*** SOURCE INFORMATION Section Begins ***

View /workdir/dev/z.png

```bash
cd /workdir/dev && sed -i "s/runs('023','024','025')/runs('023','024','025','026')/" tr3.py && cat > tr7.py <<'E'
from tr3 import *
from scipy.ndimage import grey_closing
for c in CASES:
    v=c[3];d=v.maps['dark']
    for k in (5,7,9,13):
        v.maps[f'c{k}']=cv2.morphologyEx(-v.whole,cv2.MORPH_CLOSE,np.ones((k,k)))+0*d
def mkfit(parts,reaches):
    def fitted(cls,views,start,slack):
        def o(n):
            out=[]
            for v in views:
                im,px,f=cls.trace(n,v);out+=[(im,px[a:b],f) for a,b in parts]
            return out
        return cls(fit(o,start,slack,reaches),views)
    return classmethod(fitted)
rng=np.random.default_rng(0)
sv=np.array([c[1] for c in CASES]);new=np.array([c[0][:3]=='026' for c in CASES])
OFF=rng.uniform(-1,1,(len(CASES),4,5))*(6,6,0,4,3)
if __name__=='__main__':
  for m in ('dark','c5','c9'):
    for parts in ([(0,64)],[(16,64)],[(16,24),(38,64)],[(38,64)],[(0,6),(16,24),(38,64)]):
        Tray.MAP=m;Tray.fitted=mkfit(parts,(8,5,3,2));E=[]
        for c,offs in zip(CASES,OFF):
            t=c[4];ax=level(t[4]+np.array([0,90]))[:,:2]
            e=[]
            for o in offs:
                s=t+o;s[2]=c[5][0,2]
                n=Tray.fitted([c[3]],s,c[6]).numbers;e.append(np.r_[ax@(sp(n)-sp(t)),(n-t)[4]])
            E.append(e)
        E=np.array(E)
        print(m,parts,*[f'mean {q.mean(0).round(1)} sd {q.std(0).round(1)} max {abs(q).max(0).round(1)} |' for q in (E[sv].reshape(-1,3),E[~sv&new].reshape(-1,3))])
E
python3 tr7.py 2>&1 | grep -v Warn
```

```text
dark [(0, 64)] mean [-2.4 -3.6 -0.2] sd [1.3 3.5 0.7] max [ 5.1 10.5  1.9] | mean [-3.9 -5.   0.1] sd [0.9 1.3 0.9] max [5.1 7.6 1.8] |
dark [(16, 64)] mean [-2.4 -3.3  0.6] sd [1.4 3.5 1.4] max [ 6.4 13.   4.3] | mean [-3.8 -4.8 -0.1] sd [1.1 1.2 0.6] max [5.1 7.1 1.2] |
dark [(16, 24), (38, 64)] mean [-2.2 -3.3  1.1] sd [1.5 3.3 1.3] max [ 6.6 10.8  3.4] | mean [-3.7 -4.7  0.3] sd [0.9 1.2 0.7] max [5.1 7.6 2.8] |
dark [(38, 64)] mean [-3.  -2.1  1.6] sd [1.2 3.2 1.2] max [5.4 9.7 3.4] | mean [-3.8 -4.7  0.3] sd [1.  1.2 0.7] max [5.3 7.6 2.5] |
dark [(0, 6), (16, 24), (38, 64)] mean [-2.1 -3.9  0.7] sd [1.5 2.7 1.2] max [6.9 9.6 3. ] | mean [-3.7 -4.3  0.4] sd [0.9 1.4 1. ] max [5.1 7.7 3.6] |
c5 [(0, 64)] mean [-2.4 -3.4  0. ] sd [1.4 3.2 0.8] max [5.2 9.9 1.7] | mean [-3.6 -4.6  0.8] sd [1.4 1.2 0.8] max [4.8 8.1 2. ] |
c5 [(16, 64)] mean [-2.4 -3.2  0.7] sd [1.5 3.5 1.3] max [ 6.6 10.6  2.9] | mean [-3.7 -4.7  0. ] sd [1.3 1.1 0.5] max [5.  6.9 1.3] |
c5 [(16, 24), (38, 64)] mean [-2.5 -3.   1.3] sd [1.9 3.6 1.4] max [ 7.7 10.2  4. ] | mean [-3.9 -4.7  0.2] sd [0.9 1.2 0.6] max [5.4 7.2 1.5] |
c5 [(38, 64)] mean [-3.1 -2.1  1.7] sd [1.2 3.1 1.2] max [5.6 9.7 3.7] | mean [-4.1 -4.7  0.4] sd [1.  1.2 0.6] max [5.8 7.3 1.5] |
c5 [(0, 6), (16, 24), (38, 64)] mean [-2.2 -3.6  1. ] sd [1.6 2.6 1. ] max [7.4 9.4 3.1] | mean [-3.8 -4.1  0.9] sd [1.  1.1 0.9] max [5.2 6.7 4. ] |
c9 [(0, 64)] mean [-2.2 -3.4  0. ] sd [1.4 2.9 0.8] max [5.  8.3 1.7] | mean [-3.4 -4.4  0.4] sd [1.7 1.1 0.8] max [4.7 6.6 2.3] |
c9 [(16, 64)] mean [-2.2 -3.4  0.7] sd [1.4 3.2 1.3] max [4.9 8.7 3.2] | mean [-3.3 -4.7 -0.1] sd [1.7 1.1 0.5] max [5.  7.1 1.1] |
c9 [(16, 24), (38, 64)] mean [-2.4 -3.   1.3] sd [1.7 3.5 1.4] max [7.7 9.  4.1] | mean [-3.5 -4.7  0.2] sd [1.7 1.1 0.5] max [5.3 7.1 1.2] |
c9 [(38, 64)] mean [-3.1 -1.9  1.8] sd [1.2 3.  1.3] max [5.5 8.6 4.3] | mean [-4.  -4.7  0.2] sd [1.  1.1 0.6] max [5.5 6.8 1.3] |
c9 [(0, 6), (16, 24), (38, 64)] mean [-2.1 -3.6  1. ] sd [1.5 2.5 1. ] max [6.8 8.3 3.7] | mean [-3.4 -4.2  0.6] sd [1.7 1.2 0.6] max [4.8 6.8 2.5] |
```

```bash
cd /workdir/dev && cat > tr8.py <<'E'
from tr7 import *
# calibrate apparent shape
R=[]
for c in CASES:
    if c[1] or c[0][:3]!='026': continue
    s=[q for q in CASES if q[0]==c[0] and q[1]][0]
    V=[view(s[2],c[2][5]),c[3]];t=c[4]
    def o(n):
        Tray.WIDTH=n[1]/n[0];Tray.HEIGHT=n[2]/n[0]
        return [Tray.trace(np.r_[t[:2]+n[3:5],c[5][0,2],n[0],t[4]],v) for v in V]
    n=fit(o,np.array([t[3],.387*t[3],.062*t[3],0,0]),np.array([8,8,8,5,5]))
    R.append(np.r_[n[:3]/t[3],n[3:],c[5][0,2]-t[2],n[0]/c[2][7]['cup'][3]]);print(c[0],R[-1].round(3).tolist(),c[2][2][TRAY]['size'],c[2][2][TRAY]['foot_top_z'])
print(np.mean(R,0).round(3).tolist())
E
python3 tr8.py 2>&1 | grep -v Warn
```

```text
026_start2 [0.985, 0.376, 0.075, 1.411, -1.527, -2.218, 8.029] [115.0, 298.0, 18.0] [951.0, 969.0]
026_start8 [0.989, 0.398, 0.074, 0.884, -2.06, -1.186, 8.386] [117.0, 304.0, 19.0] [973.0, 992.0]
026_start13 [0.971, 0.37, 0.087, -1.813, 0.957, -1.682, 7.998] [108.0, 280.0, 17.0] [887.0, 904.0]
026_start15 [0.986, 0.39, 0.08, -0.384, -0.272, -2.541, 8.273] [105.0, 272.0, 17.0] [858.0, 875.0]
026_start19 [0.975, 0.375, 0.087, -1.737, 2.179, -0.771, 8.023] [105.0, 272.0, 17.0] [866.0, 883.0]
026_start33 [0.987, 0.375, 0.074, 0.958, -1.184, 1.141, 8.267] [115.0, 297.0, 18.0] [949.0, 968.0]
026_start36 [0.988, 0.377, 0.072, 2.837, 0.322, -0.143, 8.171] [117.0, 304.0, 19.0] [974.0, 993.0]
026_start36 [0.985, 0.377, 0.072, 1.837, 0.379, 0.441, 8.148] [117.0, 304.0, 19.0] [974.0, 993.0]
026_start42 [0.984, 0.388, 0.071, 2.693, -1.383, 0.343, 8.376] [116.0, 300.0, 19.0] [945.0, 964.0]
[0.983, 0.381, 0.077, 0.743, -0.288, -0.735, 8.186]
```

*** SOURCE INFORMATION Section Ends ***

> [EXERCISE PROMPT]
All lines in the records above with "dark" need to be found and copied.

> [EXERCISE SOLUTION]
    v=c[3];d=v.maps['dark']
  for m in ('dark','c5','c9'):
dark [(0, 64)] mean [-2.4 -3.6 -0.2] sd [1.3 3.5 0.7] max [ 5.1 10.5  1.9] | mean [-3.9 -5.   0.1] sd [0.9 1.3 0.9] max [5.1 7.6 1.8] |
dark [(16, 64)] mean [-2.4 -3.3  0.6] sd [1.4 3.5 1.4] max [ 6.4 13.   4.3] | mean [-3.8 -4.8 -0.1] sd [1.1 1.2 0.6] max [5.1 7.1 1.2] |
dark [(16, 24), (38, 64)] mean [-2.2 -3.3  1.1] sd [1.5 3.3 1.3] max [ 6.6 10.8  3.4] | mean [-3.7 -4.7  0.3] sd [0.9 1.2 0.7] max [5.1 7.6 2.8] |
dark [(38, 64)] mean [-3.  -2.1  1.6] sd [1.2 3.2 1.2] max [5.4 9.7 3.4] | mean [-3.8 -4.7  0.3] sd [1.  1.2 0.7] max [5.3 7.6 2.5] |
dark [(0, 6), (16, 24), (38, 64)] mean [-2.1 -3.9  0.7] sd [1.5 2.7 1.2] max [6.9 9.6 3. ] | mean [-3.7 -4.3  0.4] sd [0.9 1.4 1. ] max [5.1 7.7 3.6] |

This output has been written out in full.